Transportation

Tolls fund bridge maintenance, upgrades for drivers, transit riders

Bay Bridge
Credit
Mark Jones

The Bay Area Toll Authority (BATA) is responsible for keeping the Bay Area’s seven state-owned toll bridges structurally sound and in a state of good repair. Bridge toll dollars from the more than 342,000 paid trips each day fund bridge maintenance and the Bay Area’s overall transportation system.

As of Jan. 1, 2025, regular tolls are now $8 on the San Francisco-Oakland Bay Bridge, the Antioch Bridge, the Benicia-Martinez Bridge, the Carquinez Bridge, the Dumbarton Bridge, the Richmond-San Rafael Bridge and the San Mateo-Hayward Bridge. A $1 increase went into effect in January, the third dollar of a $3 increase approved by voters in 2018 as part of Regional Measure 3

Bridge tolls have increased incrementally over time, the result of voter-approved Regional Measure 1, Regional Measure 2 and Regional Measure 3, as well as investment in the seismic safety of the bridges. In fiscal 2024-25, tolls will contribute almost $900 million for bridge, highway and transportation projects all around the Bay Area.

Through regional measures, voters authorized toll increases to allow toll dollars to fund specific non-bridge projects and programs. Bridge tolls are managed as a single system that collectively sustains:

  • Toll bridge operations and maintenance: includes toll facilities, tolling equipment and software, FasTrak operations and customer service.
  • Administration and debt service: includes repayment of bonds for Toll Bridge Seismic Retrofit Program and projects approved by voters through Regional Measures; transit operations support; staff salaries and benefits; financing and banking fees; business insurance and BART Inspector General.
  • Toll Bridge Rehabilitation Program: includes decks, towers and superstructures; electrical and mechanical systems; concrete elements; and protective fenders.
  • Reserves: includes funds for two years of operations and maintenance; two years of bridge rehabilitation; emergency reserves; interest rate risk reserves; and self-insurance reserves.
  • Regional Measure 2 investments
  • Regional Measure 3 investments

Seismic retrofit work on the Bay Area’s seven state-owned bridges, under the supervision of the Toll Bridge Seismic Retrofit Program (established in 1996) was completed in 2013.

Regional Measure 1 projects included a new westbound Carquinez Bridge; a new northbound Benicia-Martinez Bridge; improvements on the San Mateo-Hayward Bridge, Richmond-San Rafael Bridge and southbound Benicia-Martinez Bridge; as well as upgrades to the Richmond Parkway, State Route 84-Bayfront Expressway and Interstate 880/State Route 92 interchange.

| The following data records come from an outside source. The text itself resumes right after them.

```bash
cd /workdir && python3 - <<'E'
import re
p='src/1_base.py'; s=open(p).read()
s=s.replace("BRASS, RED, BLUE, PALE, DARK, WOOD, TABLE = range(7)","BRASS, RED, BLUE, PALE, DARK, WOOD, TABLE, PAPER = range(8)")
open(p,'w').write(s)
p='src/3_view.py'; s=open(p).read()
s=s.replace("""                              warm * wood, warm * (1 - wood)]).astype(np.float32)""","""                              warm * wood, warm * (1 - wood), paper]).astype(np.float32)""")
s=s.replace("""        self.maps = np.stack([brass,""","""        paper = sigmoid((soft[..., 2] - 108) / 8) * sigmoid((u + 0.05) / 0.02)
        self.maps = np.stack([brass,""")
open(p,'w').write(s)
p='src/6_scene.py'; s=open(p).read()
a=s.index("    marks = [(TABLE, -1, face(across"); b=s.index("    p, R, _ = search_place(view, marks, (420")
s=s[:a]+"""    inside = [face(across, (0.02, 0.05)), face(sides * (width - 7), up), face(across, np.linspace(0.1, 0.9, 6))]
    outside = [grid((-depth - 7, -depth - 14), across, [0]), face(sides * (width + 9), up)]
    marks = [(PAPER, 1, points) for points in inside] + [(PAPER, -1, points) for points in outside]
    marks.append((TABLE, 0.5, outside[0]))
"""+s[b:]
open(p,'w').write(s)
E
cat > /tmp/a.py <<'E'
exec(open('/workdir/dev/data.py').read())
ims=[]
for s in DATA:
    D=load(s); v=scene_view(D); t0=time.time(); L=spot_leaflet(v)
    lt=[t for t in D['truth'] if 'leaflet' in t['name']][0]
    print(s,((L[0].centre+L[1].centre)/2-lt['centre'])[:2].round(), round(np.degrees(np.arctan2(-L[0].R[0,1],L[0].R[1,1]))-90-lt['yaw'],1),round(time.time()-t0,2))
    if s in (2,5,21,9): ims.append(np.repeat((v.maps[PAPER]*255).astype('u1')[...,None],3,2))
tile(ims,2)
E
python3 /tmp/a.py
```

Regional Measure 2 projects included upgrades for drivers (the Caldecott Tunnel Fourth Bore and improvements to the Interstate 80/Interstate 680 interchange and State Route 4) as well as investments and improvements to the transit network (the Salesforce Transbay Transit Center in San Francisco, BART Transbay Tube seismic retrofit, BART-Oakland Airport connector, the e-BART extension to Pittsburg and Antioch, BART Fremont-to-Warm Springs extension, and investments in the San Francisco Muni Central Subway).

Regional Measure 2 also provides ongoing operating funds for certain Muni, AC Transit, BART, San Francisco Bay Ferry, Golden Gate Transit and Napa VINE projects.

Regional Measure 3 projects benefit both drivers and transit users. These include interchange improvements in Alameda, Contra Costa and Solano counties; an expanded Express Lane network; a direct freeway connector from northbound U.S. 101 in Marin County to the Richmond-San Rafael Bridge; upgrades to relieve congestion in the Dumbarton Bridge corridor; and improvements to state Route 37.

Transit riders today benefit from tolls that paid for new BART cars, an expanded Muni fleet, expanded ferry service and express bus service; and can look forward to the extension of BART’s Silicon Valley service to Santa Clara, Caltrain to downtown San Francisco, and SMART rail to Windsor and Healdsburg.